CHINESE investors have spent a quick-fire $120 million in the last two months buying rural properties across Australia and the signs are that the buying spree is only the beginning, with more than $1 billion worth of deals in play.
After a disappointing foray into Australia's resources sector Chinese investors have taken a far more cautious approach to agriculture but are now finally starting to act, buying a $40 million farm every fortnight for the past two months.
Chinese groups were identified as far back as 2012 as the next major group of foreign investors for rural Australia, but aside from Shandong Ruyi buying Australia's largest cotton irrigator Cubbie Station for $232 million it took three years to see a serious buying spree by the Chinese.
Dashang Group, Hailiang Group, Fucheng Group, Tianma Bearings Group and New Hope have outlaid about $260 million since March on rural holdings and production.

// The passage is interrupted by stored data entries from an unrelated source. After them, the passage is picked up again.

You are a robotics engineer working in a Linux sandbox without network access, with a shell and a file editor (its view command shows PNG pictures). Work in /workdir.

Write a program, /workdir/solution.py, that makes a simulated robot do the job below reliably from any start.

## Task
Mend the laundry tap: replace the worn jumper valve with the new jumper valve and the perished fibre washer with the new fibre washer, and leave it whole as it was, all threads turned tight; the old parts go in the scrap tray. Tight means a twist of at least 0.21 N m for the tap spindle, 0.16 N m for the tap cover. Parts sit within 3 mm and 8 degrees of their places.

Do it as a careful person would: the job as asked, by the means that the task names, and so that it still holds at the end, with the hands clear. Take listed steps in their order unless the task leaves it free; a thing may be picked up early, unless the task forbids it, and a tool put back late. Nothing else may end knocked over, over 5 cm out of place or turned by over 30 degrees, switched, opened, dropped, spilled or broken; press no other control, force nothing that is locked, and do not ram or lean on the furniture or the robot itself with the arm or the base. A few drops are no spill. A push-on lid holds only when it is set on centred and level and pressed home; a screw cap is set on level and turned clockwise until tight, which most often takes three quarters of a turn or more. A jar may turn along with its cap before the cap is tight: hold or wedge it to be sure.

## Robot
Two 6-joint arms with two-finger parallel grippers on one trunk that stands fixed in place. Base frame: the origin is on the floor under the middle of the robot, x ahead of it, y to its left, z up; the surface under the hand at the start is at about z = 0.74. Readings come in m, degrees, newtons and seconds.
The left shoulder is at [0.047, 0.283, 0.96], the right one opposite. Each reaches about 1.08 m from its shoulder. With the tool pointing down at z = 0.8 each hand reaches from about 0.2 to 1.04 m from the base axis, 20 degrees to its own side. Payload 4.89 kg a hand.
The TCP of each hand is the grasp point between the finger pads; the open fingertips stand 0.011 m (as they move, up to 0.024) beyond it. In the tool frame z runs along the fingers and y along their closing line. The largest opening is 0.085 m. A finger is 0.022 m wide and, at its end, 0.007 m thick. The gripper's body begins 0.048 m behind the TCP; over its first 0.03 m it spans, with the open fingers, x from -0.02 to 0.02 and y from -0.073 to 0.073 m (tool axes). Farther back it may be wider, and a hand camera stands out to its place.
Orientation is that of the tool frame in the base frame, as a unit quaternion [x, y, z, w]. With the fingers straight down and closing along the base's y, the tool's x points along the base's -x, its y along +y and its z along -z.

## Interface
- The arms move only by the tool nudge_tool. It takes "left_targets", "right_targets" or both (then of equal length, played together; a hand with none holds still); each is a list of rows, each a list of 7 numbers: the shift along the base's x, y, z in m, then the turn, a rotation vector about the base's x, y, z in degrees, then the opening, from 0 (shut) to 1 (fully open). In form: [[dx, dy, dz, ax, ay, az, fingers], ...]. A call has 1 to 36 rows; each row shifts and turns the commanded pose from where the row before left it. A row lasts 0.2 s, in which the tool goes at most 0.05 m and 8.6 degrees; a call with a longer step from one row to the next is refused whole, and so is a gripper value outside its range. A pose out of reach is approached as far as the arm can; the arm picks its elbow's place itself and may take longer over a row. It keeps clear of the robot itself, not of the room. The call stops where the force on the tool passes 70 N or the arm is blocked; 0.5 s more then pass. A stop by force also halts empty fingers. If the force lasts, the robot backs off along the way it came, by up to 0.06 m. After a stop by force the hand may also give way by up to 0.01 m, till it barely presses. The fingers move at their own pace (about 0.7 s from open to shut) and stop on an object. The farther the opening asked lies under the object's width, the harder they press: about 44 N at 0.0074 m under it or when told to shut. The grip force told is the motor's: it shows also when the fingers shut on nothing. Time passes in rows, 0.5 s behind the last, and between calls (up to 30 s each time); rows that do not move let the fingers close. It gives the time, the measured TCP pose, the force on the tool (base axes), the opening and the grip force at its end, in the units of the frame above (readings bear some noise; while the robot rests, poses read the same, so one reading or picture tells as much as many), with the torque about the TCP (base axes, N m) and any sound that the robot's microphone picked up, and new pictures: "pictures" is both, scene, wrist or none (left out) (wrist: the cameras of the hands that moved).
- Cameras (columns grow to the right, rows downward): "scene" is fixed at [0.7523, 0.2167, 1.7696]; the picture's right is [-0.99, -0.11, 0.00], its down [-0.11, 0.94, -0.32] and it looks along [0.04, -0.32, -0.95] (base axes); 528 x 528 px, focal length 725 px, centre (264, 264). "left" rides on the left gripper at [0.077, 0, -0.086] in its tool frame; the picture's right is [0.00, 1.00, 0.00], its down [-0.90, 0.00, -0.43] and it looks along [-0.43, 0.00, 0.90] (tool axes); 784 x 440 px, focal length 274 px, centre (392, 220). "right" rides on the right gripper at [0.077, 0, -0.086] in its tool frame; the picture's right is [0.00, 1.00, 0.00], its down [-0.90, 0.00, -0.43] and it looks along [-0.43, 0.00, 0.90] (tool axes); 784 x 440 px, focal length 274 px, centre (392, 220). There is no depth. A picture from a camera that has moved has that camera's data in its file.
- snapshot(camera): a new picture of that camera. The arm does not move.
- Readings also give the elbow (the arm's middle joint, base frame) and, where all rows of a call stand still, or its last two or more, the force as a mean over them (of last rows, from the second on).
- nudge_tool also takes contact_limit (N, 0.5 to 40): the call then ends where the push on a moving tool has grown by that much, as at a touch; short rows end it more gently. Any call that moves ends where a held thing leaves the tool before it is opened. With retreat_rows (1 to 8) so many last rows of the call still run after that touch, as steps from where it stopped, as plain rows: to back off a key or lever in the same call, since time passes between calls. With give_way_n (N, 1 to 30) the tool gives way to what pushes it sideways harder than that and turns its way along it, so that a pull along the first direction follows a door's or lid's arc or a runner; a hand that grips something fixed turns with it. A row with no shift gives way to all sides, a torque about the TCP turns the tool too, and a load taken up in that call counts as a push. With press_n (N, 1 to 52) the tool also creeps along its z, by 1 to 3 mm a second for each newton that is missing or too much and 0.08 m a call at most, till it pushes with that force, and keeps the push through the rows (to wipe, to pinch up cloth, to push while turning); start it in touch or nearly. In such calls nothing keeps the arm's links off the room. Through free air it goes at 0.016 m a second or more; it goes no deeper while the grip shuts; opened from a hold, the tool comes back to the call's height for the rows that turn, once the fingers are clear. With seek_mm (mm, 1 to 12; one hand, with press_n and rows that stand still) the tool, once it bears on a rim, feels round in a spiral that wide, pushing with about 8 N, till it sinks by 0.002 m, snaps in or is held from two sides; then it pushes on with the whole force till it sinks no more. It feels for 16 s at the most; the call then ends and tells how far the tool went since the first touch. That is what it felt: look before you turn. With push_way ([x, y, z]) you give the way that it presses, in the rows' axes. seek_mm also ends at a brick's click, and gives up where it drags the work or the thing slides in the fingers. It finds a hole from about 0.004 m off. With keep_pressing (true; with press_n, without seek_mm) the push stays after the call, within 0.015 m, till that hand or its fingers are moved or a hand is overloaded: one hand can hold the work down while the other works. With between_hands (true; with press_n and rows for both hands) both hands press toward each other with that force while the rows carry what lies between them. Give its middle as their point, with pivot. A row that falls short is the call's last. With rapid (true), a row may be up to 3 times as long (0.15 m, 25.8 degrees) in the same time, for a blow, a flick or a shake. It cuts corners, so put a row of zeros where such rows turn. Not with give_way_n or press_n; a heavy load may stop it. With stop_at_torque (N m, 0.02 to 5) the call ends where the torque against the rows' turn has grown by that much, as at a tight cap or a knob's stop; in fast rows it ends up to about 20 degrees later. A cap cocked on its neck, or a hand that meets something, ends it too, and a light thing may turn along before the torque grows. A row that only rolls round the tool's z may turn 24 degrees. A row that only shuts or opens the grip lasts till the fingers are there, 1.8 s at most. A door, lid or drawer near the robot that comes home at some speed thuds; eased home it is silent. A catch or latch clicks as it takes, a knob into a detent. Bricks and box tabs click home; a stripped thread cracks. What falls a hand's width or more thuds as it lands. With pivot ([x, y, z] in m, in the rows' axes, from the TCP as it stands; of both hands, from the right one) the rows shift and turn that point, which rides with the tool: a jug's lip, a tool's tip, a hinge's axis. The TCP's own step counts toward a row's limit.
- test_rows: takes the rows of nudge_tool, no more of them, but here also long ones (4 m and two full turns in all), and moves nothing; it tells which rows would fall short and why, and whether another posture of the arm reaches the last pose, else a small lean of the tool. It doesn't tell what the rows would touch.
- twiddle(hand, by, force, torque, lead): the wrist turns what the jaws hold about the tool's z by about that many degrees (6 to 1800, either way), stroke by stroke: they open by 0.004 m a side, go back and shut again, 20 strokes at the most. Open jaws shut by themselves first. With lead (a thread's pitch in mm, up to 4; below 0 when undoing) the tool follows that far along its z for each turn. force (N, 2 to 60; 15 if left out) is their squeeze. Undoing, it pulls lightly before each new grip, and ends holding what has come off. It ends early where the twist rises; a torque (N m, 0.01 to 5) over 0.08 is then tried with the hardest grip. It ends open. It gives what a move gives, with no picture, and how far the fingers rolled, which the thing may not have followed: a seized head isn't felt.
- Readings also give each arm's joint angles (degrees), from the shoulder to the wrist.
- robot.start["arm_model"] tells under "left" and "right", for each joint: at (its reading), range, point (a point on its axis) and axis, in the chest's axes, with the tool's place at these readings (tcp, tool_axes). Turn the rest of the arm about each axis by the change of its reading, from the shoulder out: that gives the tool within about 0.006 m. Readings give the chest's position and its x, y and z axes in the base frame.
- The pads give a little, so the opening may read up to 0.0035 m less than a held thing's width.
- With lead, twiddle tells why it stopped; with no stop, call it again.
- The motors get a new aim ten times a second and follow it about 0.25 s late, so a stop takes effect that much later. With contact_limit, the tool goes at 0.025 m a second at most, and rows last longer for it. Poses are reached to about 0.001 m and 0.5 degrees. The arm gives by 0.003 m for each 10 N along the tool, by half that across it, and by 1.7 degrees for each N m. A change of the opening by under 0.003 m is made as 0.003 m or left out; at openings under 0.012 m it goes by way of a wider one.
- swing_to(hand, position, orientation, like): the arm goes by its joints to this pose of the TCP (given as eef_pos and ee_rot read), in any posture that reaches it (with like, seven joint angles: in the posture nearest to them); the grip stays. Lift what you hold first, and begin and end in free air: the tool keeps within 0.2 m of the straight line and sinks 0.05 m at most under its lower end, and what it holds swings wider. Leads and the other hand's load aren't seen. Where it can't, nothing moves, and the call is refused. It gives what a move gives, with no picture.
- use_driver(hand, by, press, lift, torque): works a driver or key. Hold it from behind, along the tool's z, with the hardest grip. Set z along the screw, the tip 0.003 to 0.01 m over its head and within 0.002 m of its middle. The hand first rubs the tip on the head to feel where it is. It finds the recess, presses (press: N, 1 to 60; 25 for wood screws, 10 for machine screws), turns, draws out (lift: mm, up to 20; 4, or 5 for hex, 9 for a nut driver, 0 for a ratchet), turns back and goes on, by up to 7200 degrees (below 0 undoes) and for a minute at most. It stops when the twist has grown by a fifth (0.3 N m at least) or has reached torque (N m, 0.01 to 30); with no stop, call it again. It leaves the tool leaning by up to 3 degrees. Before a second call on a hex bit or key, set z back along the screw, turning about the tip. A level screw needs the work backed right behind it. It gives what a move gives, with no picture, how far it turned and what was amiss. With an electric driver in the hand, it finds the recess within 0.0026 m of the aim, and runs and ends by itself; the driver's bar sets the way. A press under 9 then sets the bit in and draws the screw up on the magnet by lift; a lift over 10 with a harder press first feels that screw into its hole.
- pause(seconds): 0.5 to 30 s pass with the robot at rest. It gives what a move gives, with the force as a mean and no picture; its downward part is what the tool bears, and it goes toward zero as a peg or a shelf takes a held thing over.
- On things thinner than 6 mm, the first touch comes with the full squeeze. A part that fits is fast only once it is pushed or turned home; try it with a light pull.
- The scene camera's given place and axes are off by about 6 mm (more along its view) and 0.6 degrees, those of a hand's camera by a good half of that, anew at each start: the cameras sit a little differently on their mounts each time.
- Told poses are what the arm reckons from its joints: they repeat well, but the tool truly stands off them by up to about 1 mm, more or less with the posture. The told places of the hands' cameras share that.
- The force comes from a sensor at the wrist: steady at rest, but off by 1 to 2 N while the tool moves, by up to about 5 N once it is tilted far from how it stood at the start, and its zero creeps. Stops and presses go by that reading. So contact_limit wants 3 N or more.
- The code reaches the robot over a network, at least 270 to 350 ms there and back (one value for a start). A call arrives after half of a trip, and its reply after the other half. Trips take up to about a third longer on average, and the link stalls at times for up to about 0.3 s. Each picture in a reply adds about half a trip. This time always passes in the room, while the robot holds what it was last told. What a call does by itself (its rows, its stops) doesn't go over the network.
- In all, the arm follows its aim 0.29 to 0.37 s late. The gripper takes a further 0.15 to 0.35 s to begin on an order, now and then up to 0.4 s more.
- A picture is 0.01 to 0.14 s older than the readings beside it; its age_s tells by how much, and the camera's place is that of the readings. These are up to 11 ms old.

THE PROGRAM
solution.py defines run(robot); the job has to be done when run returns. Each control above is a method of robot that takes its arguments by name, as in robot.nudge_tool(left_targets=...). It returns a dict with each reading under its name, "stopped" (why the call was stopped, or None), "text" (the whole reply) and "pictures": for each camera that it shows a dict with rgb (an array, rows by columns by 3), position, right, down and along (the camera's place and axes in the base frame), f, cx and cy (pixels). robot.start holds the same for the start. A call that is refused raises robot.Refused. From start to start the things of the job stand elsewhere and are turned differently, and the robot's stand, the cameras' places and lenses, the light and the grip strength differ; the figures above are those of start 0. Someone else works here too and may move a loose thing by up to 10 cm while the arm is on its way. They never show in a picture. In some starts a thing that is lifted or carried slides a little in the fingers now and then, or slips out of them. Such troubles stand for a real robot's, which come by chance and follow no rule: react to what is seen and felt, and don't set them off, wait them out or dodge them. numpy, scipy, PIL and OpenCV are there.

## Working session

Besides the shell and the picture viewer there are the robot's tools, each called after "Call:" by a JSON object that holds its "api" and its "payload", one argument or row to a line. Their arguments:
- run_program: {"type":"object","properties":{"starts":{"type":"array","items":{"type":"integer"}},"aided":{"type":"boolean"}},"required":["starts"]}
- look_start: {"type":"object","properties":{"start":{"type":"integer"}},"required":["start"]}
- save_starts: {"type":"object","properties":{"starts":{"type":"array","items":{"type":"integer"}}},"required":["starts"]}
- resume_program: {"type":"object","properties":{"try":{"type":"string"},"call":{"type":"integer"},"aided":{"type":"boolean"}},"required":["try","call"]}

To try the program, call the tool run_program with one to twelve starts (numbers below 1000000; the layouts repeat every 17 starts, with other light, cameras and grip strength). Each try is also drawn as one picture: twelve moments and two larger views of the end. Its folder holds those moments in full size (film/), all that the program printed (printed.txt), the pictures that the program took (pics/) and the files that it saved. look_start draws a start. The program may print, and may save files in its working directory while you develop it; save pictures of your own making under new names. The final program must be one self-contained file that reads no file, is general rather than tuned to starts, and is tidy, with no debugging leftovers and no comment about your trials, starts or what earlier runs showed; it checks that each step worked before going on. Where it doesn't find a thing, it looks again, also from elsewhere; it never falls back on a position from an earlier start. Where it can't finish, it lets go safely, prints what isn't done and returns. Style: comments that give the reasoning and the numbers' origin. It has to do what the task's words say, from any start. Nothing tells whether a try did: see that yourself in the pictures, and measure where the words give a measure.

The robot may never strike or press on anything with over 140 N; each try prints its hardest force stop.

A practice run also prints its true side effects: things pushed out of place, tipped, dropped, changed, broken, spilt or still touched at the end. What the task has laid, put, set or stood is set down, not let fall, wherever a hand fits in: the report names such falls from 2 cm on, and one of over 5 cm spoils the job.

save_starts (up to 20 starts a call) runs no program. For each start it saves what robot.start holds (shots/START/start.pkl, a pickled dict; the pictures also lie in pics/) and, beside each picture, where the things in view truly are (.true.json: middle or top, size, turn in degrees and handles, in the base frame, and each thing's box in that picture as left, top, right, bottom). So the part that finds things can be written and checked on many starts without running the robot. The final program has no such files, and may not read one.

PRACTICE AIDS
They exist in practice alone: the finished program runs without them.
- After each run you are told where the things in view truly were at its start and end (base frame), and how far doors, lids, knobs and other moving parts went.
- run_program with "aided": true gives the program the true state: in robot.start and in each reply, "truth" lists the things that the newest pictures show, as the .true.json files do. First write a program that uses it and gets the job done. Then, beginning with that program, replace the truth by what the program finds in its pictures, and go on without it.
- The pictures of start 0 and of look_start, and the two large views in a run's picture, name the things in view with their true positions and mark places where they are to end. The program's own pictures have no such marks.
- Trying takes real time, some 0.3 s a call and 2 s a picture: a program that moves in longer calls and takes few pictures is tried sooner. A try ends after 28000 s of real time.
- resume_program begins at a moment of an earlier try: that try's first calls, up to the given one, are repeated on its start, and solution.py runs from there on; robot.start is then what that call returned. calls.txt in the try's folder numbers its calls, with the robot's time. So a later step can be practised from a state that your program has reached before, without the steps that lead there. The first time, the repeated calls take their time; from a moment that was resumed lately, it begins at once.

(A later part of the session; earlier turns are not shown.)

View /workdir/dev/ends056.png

There are more Chinese investors waiting at the farm gate. They include one of China's largest beef producers, Chongqing Hondo Agriculture Group, which is looking to buy up to $100 million worth of cattle stations in Australia.
They also include Pengxin's listed subsidiary, Dakang Farming, along with Shanghai CRED, financial services group Zendai and textile, property and logistics conglomerate Shanshan Group who are all said to have shown interest in Australia's largest land holder S. Kidman & Co or the Terra Firma backed Consolidated Pastoral.
Austrade's trade commissioner in Chengdu, Jeff Turner, said in May that the line-up of Chinese interests was extensive, with as many as 300 Chinese cattle and cattle-related companies looking to invest in Australia.
However it is the comments of Chinese buyers that have fuelled the hopes of farm vendors, agents, bankers and lawyers all looking to do deals with the Chinese giants.
The chairman of New Hope Group, Liu Yonghao, who has pledged to invest $500 million in Australian agriculture over the next three years said China's land was seriously overloaded, with too much fertiliser degrading the land. "Australia has a vast landmass, good grasslands and sunshine," he said. "It is our hope to bring Australia's beef and mutton into the market of China. We should say these investments are beneficial to Australia and China."
With the recent increase in Chinese investment, local law firms who have represented Chinese buyers say such investors are now making fewer mistakes. "Early investors who came in made substantial losses as a result of their inexperience," Holding Redlich partner Brian Healey said. "They are much more savvy than they were three or even two years ago. They study our social, legal and political systems very carefully."
His colleague, Holding Redlich partner Carl Hinze, who speaks Mandarin and has worked for a decade in China, said Chinese investors in Australia were looking to diversify from commercial and residential investment into agriculture.
"Their initial investments abroad are about doing what they know best, investing in commercial and residential property, but the scale in the Australian market is so much smaller than what they are used to in China, so they then diversify into areas they are not so familiar with, and the classic area is agriculture," Mr Hinze said.
"We see it especially with Chinese property developers and that's not a surprise given what has happened with the property market in China where the risk-return profile has recently changed," Mr Hinze said.
"They are looking for more secure investments abroad now that the investment returns on property in China are trending down. It's about combining the commercial objective of pursuing profit-making opportunities with the added benefit of achieving China's food security objectives."
Mr Hinze said it is likely that a large percentage of Chinese investors in Australian agriculture will want to bed down their investments in the next 18 months and "seek to collaborate effectively with Australian management."
McCullough Robertson partner Rodney Bell agrees that management of rural properties will be key for Chinese investors. "It is all well and good that the Chinese are buying rural land in Australia, but it is crucial that they lock in experienced local management," Mr Bell said.
He also warns that the Chinese probably need to try and remove the perception of "tyre-kicking" that has formed.
"To transact in a favourable manner the Chinese will probably have to be respond expeditiously to some market demands - they can't just wait and wait."
Thynne + Macartney partner Bill Loughnan said that while the Chinese were astute deal makers and also faced more hurdles including foreign investment review board approvals, some farm vendors should not be waiting forever for the magical Chinese investor.
"One particular issue in today's environment is whether aspiring vendors are prepared to wait for the foreign investors to come out of the woodwork to do a deal where they could get good values," Mr Loughnan said.
"And remember some of them are under pressure and that intensifies as they wait.
"When you have a prospective deal with a foreigner you just don't know whether they are in fact ready to proceed to contract. ...If the client hangs out for the magical Chinese investor and things go to putty that is the client's responsibility."